On 1 January 2024, the Singapore Income Tax Act (“ITA”) was amended to incorporate a new s10L, amongst other things. Under the new s10L, Singapore will tax capital gains (“foreign sourced capital gains”) from the sale of foreign assets received in Singapore by a Singapore entity or foreign entity with a place of business in Singapore if such entity is a member of a Relevant Group (see definition below) and such Relevant Entity does not have economic substance in Singapore. Exceptions apply.

An entity which is part of a Relevant Group should determine whether the new section 10L is relevant if it holds foreign assets which disposal may trigger tax consequences in Singapore.

When is s10L ITA relevant to your entity?

S10L, ITA may be relevant if

1.Your entity is located in Singapore.
2.Your entity is considered a member of a Relevant Group;
3.Your entity does not have adequate economic substance in Singapore;
4.Your entity owns “foreign assets” held for sale;
5.The disposal of the “foreign asset” occurs on or after 1 January 2024; and
6.The “foreign-sourced capital gains” are received in Singapore.

Please note that this notice does not discuss the application or tax treatment of gains from the disposal of foreign intellectual property rights (“IPRs”) as the tax treatment of such gains are different from that for other foreign assets.

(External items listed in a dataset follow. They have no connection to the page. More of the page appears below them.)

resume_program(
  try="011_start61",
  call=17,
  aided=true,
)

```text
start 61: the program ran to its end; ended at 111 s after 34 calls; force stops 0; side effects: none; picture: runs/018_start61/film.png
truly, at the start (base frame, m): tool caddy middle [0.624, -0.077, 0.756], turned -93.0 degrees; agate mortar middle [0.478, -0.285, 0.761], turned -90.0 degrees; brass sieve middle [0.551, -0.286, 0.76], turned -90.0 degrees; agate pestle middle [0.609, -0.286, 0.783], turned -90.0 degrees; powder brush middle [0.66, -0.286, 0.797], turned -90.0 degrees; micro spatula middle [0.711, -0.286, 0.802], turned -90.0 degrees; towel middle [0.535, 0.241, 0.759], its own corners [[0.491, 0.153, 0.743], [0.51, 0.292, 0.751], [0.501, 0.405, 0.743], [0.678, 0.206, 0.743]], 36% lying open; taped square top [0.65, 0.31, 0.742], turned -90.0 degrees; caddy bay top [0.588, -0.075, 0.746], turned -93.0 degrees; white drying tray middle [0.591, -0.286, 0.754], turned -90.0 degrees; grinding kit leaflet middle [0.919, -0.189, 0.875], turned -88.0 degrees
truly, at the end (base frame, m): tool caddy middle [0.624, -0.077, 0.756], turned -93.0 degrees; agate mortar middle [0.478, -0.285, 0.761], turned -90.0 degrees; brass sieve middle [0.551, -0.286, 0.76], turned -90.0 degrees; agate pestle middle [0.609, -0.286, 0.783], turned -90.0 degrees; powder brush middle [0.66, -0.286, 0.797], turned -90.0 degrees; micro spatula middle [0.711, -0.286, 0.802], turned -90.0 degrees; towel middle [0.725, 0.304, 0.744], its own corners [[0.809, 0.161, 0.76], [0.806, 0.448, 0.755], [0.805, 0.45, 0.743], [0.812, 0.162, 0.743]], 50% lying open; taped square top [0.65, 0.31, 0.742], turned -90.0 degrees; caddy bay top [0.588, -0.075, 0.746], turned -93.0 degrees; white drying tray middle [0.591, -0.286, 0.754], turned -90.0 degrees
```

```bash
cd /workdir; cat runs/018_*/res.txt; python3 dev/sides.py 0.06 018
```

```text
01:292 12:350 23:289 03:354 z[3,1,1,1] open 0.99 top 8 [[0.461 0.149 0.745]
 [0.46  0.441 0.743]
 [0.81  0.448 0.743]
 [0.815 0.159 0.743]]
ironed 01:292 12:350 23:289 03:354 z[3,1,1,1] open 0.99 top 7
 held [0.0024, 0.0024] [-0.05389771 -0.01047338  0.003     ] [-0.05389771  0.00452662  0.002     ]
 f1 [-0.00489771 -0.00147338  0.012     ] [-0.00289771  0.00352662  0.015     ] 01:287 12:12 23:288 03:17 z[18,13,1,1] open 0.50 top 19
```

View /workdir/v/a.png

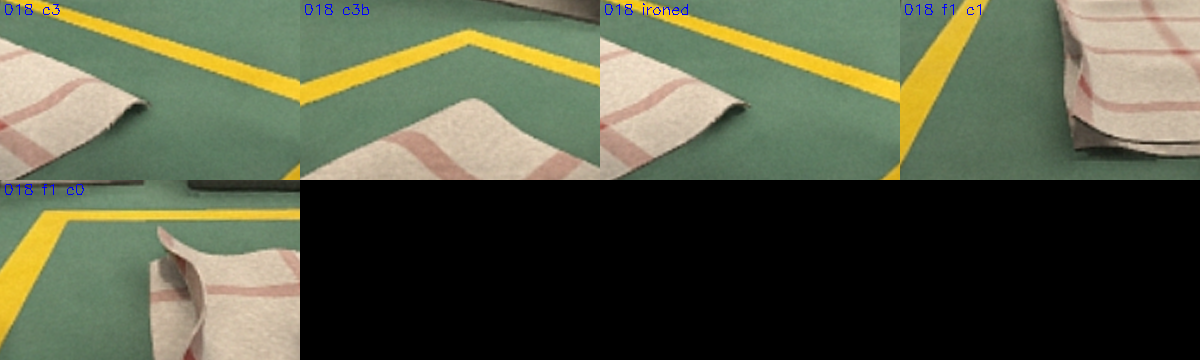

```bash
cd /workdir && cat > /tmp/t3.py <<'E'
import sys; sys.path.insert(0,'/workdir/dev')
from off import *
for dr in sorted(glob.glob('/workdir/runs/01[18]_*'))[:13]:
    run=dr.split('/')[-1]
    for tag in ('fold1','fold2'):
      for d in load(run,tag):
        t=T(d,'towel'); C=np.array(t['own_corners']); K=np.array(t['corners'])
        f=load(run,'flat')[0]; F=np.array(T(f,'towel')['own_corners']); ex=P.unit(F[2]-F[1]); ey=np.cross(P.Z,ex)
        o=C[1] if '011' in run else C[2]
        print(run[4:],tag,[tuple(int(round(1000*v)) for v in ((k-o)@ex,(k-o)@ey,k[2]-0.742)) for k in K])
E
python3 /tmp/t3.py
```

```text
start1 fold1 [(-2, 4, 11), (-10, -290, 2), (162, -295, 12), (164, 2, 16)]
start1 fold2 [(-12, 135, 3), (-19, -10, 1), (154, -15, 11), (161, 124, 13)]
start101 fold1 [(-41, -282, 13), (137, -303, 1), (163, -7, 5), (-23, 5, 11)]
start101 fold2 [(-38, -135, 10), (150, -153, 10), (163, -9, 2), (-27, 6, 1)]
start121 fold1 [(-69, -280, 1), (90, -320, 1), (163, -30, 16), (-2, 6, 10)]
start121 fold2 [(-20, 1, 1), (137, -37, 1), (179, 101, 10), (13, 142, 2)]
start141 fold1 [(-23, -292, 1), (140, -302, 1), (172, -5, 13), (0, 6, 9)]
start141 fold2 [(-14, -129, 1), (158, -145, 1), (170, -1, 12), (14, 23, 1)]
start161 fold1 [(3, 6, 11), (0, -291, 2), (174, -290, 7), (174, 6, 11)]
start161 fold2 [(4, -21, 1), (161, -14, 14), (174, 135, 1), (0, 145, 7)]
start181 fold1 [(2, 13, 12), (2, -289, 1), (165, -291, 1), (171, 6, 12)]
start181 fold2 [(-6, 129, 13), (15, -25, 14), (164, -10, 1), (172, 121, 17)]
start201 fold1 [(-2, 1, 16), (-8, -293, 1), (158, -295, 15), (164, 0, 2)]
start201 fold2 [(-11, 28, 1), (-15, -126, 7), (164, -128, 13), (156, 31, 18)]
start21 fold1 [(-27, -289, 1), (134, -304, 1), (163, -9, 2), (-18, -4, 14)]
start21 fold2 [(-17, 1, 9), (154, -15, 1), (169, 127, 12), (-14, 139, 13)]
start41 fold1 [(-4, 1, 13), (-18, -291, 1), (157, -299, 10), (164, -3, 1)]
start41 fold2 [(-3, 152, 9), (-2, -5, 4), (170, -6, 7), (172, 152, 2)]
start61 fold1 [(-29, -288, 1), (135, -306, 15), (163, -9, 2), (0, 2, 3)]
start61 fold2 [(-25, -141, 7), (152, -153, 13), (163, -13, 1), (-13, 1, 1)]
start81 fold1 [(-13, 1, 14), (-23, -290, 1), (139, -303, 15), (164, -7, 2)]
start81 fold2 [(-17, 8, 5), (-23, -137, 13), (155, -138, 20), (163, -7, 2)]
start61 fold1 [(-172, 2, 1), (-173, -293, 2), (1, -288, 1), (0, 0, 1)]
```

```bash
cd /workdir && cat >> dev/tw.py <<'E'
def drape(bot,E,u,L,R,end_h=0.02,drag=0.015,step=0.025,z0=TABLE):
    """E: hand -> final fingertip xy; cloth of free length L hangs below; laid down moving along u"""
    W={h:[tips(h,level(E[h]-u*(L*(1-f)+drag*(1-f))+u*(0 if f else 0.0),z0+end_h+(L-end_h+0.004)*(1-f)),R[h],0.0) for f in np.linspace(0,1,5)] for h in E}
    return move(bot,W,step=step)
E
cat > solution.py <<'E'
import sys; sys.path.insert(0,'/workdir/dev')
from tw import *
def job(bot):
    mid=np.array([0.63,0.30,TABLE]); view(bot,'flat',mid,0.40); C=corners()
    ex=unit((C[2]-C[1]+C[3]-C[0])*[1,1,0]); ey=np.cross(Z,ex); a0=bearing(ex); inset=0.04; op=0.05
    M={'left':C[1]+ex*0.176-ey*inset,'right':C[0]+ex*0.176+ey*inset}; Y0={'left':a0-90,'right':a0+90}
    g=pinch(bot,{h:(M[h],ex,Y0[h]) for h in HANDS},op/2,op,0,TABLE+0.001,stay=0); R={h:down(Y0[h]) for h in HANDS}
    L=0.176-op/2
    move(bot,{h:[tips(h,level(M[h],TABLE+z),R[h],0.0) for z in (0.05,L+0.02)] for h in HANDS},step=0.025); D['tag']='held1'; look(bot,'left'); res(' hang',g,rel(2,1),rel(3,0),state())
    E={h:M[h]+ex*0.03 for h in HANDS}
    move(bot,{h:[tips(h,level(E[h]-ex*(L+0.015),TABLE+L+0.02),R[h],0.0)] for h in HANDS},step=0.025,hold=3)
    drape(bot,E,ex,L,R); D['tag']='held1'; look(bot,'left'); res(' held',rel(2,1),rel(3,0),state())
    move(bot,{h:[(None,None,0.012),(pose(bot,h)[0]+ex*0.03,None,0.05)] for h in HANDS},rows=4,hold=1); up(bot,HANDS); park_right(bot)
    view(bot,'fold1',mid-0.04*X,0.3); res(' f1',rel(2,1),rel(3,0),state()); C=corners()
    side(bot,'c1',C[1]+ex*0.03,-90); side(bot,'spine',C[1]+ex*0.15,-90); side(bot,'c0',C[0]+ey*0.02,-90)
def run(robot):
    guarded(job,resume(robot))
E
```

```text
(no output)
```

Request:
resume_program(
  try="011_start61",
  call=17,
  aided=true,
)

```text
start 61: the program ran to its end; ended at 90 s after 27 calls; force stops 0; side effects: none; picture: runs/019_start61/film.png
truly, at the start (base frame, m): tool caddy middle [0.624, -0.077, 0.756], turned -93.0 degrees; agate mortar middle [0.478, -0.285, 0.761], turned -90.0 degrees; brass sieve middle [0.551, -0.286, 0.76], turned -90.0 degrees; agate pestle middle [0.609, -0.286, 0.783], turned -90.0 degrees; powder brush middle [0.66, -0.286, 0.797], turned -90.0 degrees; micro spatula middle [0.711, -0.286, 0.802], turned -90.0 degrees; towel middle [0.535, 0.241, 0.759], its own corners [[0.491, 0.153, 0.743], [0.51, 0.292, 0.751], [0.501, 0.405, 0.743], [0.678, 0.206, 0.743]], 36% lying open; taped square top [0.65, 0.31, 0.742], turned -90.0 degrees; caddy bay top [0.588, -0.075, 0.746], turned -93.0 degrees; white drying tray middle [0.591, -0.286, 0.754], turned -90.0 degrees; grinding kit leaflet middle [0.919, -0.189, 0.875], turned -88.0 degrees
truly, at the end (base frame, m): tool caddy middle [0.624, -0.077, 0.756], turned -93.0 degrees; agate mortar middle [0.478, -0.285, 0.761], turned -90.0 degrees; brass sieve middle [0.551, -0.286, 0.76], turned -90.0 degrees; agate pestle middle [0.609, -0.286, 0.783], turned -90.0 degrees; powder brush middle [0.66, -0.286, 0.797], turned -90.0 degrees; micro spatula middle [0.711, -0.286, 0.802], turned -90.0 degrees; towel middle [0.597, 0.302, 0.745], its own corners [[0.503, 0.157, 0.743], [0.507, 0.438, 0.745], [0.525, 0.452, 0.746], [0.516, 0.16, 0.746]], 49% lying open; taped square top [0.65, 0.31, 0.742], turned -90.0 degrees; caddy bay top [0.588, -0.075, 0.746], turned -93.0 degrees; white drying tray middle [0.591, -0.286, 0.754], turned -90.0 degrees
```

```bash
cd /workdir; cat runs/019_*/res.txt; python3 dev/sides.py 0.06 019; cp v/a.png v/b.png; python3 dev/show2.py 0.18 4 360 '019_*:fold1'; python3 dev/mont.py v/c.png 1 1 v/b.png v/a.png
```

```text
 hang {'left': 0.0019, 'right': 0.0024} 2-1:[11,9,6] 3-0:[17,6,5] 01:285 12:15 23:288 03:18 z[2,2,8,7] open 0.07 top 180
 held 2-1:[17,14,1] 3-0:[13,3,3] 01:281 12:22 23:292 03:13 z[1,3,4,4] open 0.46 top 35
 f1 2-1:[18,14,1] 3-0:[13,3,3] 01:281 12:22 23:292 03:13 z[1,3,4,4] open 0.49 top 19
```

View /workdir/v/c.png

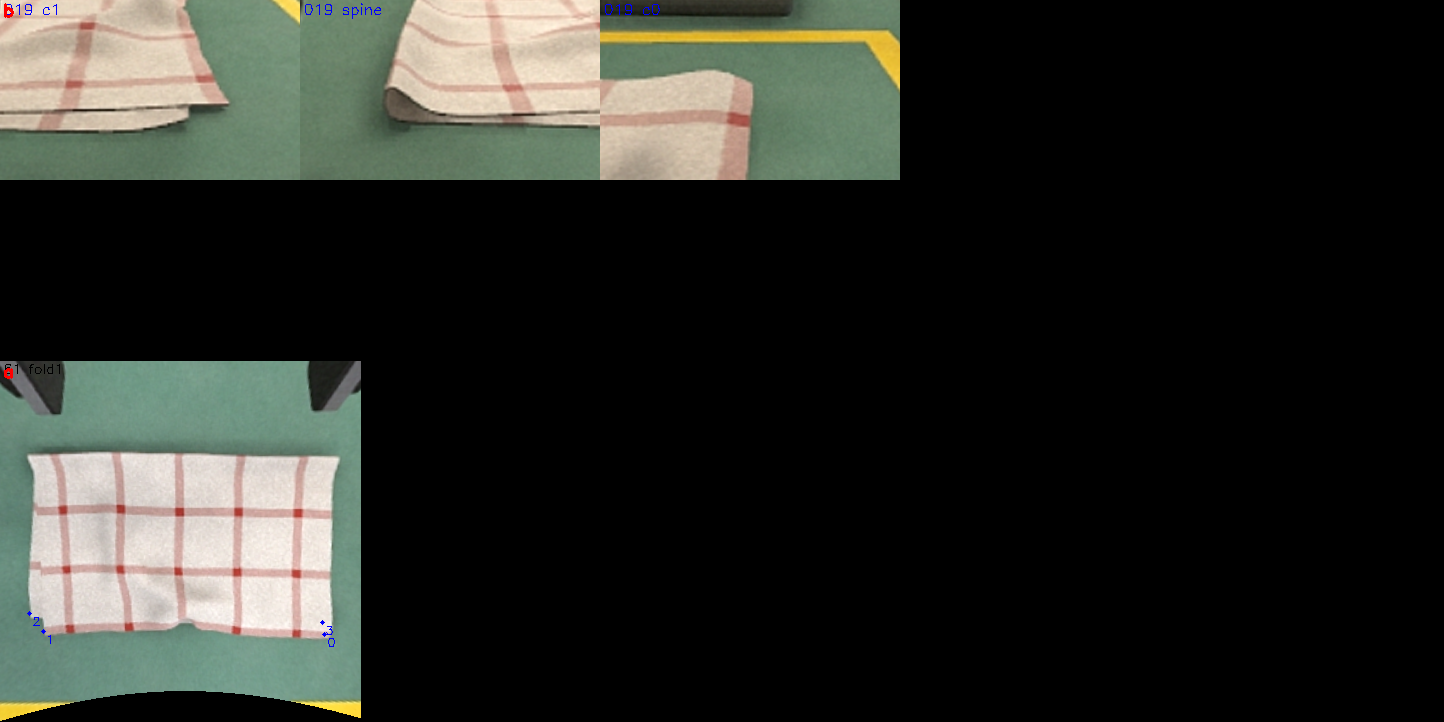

Is your Entity located in Singapore?

Your entity is generally considered as located in Singapore if it is incorporated, registered or established in Singapore. It will also be considered as located in Singapore if it is incorporated, registered or established outside Singapore but has a place of business or is operating in Singapore. A foreign entity which only makes use of banking facilities (i.e. has bank accounts) in Singapore but does not have any operations in Singapore will not be considered as being located in Singapore for purposes of s10L, ITA.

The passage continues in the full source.